Figma's new Chief Design Officer on AI empowering designers and reacting to Nano Banana Pro
Nov 20, 2025 with Loredana Crisan
Key Points
- Figma's new Chief Design Officer, Loredana Crisan, shipped 20+ features in two months focused on keeping designers in control during AI generation, solving the problem of losing entire assets when trying to fix minor flaws.
- Figma views AI as only valuable if designers can manipulate generations on canvas rather than accept model outputs as final, positioning control as the core difference between creative tool and mere production speedup.
- As generative tools lower barriers to creating products that look polished, genuine craft and user empathy become harder to fake, widening the gap between surface aesthetics and products people actually want to use.
Summary
Lauren, Figma's new Chief Design Officer, joined two months ago after nearly a decade at Meta, where she led Messenger, Instagram DM, and most recently consumer AI on the product side. She took the role because she became convinced that product development as a process is about to change drastically, and that Figma has the opportunity to build the creative environment that lets people move an idea directly into a finished product.
Shipping pace and the core design problem
Figma has shipped over 20 major features in the two months since Lauren joined. The throughline across them is keeping the designer in control. The specific frustration she is solving for: you generate an asset that is 98% right, then lose the entire image trying to fix the one element that isn't. The work is about making that back-and-forth precise rather than destructive.

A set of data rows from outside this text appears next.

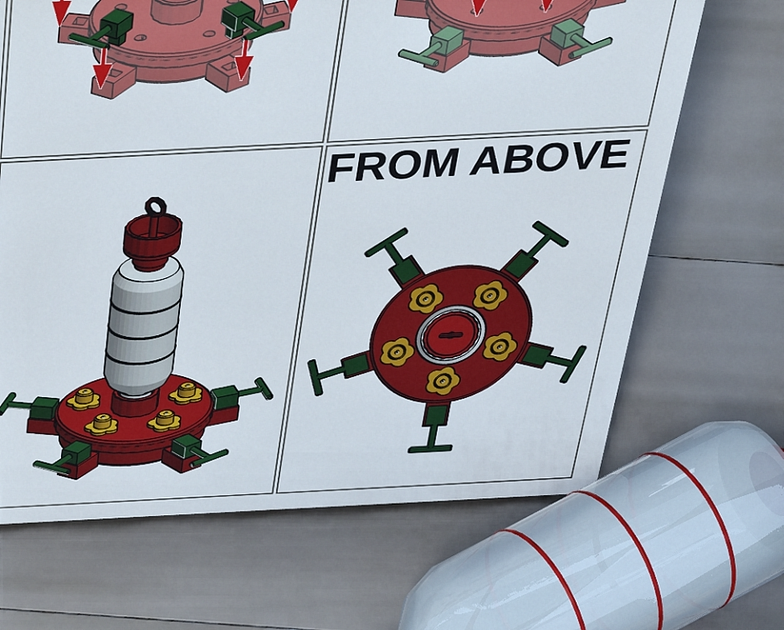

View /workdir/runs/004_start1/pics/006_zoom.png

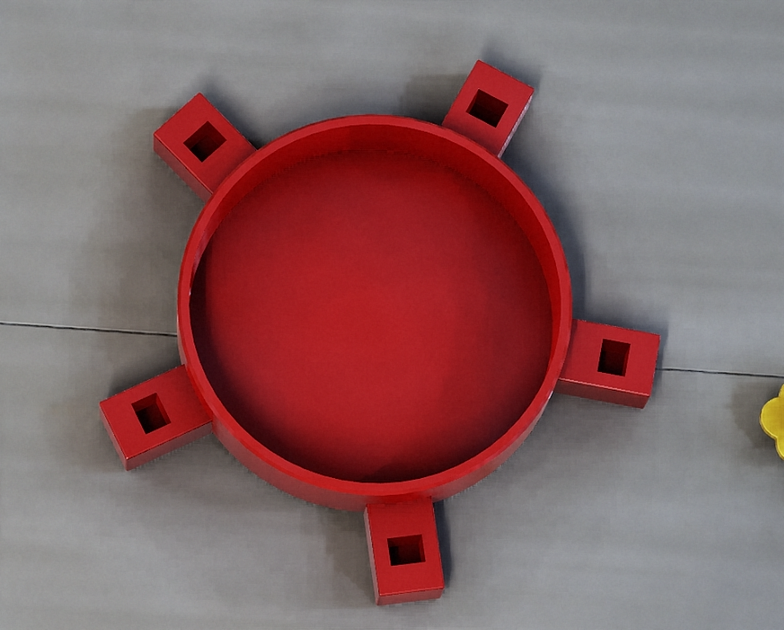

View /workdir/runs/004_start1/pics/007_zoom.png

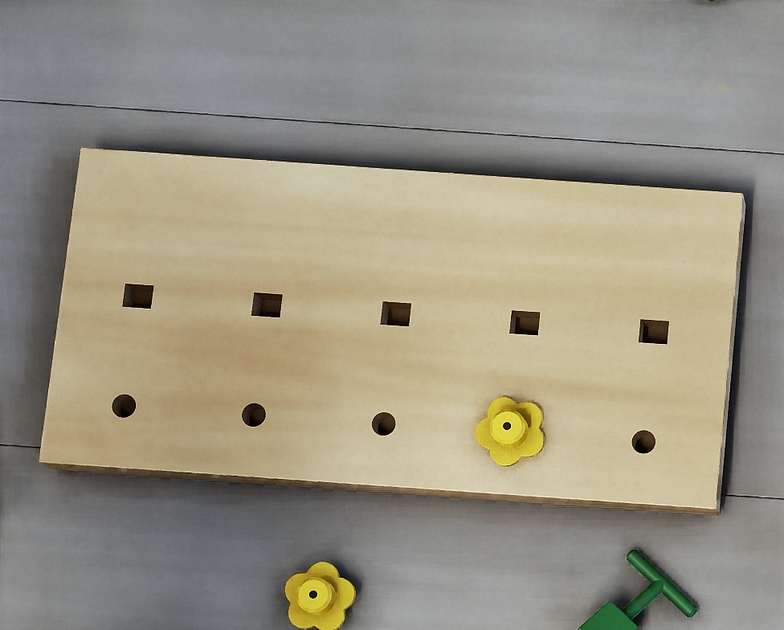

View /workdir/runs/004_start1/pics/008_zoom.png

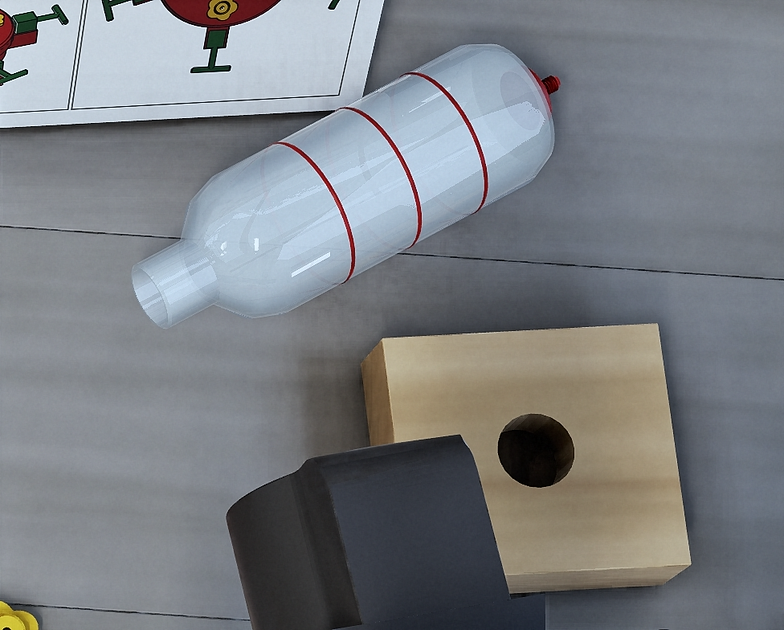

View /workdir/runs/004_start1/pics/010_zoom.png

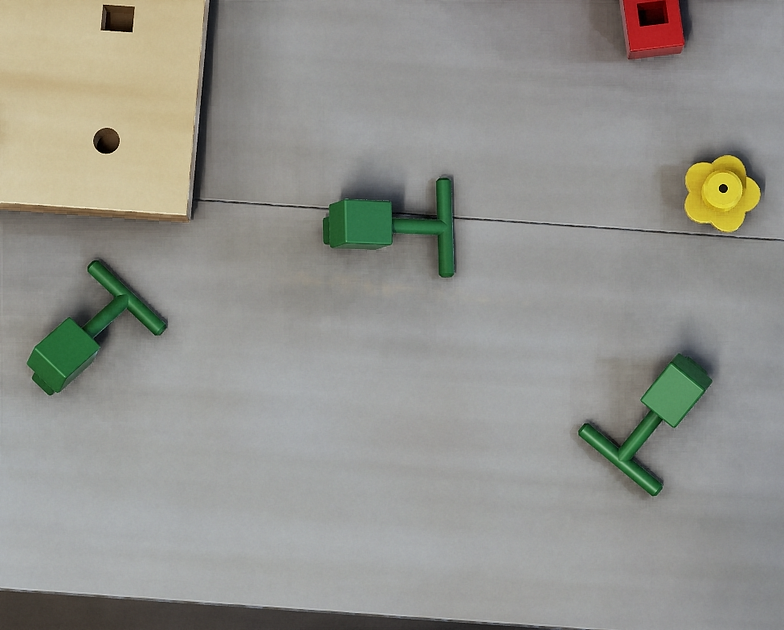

Figma Make, the product that takes designs and prompts them into working software, sits at the center of this. The goal is to let designers generate, then take those generations back to canvas and manipulate them — not get boxed in by what the model produced.
Reacting to Imagen 4 (referred to in the transcript as "Nano Banana Pro")
Lauren tested the model's ability to maintain visual consistency across a multi-step generation: she took a Figma quilt pattern, generated it as an image, converted it into a sweater, then composited it onto a photo of a colleague — and the model held each square of the quilt exact and did not distort the face. That kind of style and detail fidelity across chained steps is what she looks for in image models, and she says it has not been reliably available until now.
Her evaluation framework for any new generative image model is whether it can take an initial scene or style and dependably continue it — telling the second part of the story without drifting. An image that doesn't do that, she argues, is not useful as a creative tool.
Designer sentiment on AI
Designer skepticism toward AI and designer enthusiasm for it are both legitimate responses to the same technology, depending on which axis you look at. If AI is primarily a speed and mass-production tool, it is anti-design. If it becomes something designers can actually control and use as a medium for exploration, the canvas widens. The opinion split in the design community maps almost exactly onto which version of AI people are reacting to — what it produced yesterday versus what it could enable.
Figma's internal position is that good enough is not good enough. If AI just produces the same software faster and at scale, that is a loss, not a gain.
The vibe-coded product problem
The sharpest observation in the conversation is about what happens as generative tools lower the floor on product creation. You can now prompt your way to something that looks like Linear. You cannot prompt your way to something that feels like using Linear. The human element — empathy with the user, dogfooding, iterating on real feedback — is what creates product loyalty, and that hasn't gotten easier. It has arguably gotten harder to distinguish, which means the gap between surface aesthetics and genuine craft will become more legible to users over time, not less.